…Wants Government to delay implementation for one year
…Seeks return of SON to Ports
The National Association of Government Approved Freight Forwarders (NAGAFF) has said that for Nigeria to benefit from the Africa Continental Free Trade Area (AfCFTA) recently signed by President Muhammadu Buhari, it must ensure that must the National Metrology Institute operated by the Standards Organization of Nigeria (SON) is made to be adequately functional and proactive to quality assurance and standards.
The founder of NAGAFF, Dr. Boniface Aniebonam who made this submission in a statement in Lagos on Tuesday posited that Nigeria signing up for the African Continental Free Trade Area (AfCFTA) without due consideration to metrological shortcomings in the local manufacturing content, shall be like opening her economy to further danger of dumping substandard, fake and life endangering products into the country.

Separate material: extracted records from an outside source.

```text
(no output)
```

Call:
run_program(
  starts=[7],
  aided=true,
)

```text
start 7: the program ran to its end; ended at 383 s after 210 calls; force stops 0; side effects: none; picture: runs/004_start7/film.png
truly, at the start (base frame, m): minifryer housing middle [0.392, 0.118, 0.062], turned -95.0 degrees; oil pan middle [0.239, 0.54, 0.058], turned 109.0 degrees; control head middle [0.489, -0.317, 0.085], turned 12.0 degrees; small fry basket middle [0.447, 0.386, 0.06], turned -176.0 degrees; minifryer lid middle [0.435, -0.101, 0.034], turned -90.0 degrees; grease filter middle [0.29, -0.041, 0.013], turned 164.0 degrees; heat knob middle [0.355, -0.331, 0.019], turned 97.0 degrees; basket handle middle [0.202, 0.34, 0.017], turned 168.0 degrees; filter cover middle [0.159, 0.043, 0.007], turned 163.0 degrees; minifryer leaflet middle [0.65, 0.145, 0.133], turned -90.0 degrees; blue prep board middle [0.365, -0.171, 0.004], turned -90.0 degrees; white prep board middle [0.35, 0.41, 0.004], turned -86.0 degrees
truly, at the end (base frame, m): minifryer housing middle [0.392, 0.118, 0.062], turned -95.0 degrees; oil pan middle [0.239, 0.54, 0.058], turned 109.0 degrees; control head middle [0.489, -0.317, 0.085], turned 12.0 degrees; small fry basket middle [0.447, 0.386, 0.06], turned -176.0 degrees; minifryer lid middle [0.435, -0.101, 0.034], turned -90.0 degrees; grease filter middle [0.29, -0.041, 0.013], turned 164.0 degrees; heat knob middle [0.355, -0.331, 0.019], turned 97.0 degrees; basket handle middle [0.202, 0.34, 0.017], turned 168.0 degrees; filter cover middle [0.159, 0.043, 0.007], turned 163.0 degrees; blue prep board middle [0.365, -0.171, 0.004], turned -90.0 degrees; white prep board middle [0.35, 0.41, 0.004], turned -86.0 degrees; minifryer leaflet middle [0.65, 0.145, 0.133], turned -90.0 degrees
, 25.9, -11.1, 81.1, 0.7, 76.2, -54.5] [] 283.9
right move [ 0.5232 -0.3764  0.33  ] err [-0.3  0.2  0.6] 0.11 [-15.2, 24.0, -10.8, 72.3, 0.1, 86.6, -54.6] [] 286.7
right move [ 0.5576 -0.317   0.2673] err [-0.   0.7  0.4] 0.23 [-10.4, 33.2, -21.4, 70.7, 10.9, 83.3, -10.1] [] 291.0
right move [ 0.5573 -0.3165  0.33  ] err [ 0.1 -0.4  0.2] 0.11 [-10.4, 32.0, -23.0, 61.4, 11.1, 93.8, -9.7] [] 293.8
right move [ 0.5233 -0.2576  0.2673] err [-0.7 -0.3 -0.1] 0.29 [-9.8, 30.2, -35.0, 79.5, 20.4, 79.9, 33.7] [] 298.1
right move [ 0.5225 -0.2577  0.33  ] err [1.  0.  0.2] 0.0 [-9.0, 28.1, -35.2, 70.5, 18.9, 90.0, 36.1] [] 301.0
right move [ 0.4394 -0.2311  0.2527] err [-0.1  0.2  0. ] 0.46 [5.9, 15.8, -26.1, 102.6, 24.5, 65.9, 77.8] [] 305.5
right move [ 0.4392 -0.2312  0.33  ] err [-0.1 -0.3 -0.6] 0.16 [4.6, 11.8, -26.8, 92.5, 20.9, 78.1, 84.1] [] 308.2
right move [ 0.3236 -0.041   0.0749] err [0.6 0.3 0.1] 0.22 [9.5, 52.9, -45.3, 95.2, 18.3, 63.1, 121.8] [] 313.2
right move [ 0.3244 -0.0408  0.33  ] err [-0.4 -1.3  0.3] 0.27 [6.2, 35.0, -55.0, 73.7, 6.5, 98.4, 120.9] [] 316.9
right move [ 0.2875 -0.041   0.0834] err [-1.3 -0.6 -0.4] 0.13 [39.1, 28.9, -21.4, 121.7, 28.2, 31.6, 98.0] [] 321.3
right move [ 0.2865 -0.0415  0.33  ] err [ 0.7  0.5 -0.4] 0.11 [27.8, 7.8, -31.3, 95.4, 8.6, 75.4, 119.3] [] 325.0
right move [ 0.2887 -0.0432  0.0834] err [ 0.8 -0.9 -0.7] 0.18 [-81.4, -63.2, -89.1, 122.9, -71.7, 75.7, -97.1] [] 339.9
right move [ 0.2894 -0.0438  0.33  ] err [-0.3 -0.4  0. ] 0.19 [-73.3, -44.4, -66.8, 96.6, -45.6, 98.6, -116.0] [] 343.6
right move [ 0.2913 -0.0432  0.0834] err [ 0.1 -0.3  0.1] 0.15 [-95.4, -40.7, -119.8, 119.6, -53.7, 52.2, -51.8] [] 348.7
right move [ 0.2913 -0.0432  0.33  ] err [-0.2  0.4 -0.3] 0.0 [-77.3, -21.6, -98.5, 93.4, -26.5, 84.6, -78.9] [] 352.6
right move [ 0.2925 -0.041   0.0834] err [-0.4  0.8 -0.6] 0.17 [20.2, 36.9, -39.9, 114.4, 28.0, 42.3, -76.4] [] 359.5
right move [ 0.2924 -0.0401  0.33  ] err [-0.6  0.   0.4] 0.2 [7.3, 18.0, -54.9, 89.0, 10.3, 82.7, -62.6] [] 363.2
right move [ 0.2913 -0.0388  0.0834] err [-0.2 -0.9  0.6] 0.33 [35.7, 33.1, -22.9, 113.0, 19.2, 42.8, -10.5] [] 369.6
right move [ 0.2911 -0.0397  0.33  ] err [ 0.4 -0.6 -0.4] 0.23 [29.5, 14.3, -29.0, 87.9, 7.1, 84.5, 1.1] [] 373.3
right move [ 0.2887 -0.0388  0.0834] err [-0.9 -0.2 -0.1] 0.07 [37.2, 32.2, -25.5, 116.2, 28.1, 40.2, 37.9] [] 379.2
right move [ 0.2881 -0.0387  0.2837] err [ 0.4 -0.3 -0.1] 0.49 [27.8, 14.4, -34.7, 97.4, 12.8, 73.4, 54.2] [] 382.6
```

According to Aniebonam, there was no gainsaying the fact that Nigeria was a large market for African countries in particular and the world economy, in general hence it was unthinkable to note that Nigeria signed into this agreement without ensuring that Nigerian made products could compete effectively with other manufacturers outside the country.
While recalling that metrology was the science of measurement and the component of the National Quality Infrastructure (NQI) that ensured accuracy of measurements to the international system of units (SI), he observed that the institution that provided and ensured this accuracy and traceability of measurement in every country was the National Metrology Institution (NMI) which according to him was domiciled in Standards Organization of Nigeria (SON) and located in Enugu state.
According to him,” We also know that NMI is the custodian of the national primary measurement standards for all fields of measurements namely: – mass, volume, length, pressure, temperature, force, etc. It is therefore our informed opinion that building adequate infrastructure for metrology in Nigeria will provide the required confidence in Made-in-Nigeria products and services and will be highly competitive amongst the foreign products. In other words if Nigeria must benefit from AfCFTA we must ensure NMI is made to be adequately functional and proactive to quality assurance and standards.
“And for us in NAGAFF, we have to continue to advise the government through our public policy advocacy, the need for government to pay greater attention to the informal sector groups than the present position wherein the government has continued with uncommon support for the organized private sector with their bogus and unverifiable economic inputs to the ailing economy.
“We have also and severally advised government to return Standards Organisation of Nigeria (SON) to the ports and borders rather than the present situation wherein they are only invited when the need arises at the ports. It is on record that even when their interest is indicated, the products may have been released and exited out of the ports and borders. Indeed the Nigeria Customs operatives are not conversant and familiar with matters on quality assurance and standards. Our informed position at the entry points is to state clearly that if we must make gain from the free trade agreement, SON is the roadmap, meaning that NMI and SON efficiency are of utmost importance.
“The other critical infrastructure is steady power generation and distribution and indeed human resource development and management. Otherwise AfCFTA may become an economic suicide for Nigeria”.
He therefore recommended that President Buhari should delay the implementation of AfCFTA for the next one year, invite SON management to tell him what shall help them to discharge their statutory duty effectively and efficiently, engage NAGAFF, CRFFN and other sister associations to make inputs on how best the free trade agreement can be implemented operationally at the entry points.
He further recommended that the Nigerian Customs as the lead agency of the government at the nation’s entry points, may wish to engage the critical stakeholders in conjunction with SON, Nigerian Shippers’ Council (NSC) and the National Agency for Food, Drug Administration and Control (NAFDAC) to educate and enlighten the informal sector groups on matters of compliance to customs regulations and quality assurance and standards of products entering Nigeria.
Aniebonam who is also the National Chairman of the New Nigeria Peoples Party (NNPP) informed advised that inherent abuse on ECOWAS treaties and implementation should be a guide to that of free trade in Africa adding that Nigeria definitely was a target while also acknowledging that it must not be an island.
”At this juncture, it has become pertinent to take a flash back into history, especially the ETLS programme, which eventually, left Nigeria and its economy badly bruised. Nigeria has a large market no doubt. It ended up serving as a dumping ground for products from other African countries which may have repackaged the products originally manufactured outside Africa.
“We therefore urge the Government to be circumspect in commencing the implementation of the AfCFTA. Some safeguard measures as we mentioned above should be put in place first. Recall that in 1999 – 2001, NAGAFF advocated that the Nigerian Ports must take proactive measures noting that our ports are undergoing second phase of development wherein manufacturing firms started springing up in the ports arena. Truck parks became an issue within the ports. We advised that truck terminals should be established outside the ports on call up system. Nobody listened to us and today the issue of truck parks is a problem”, he added.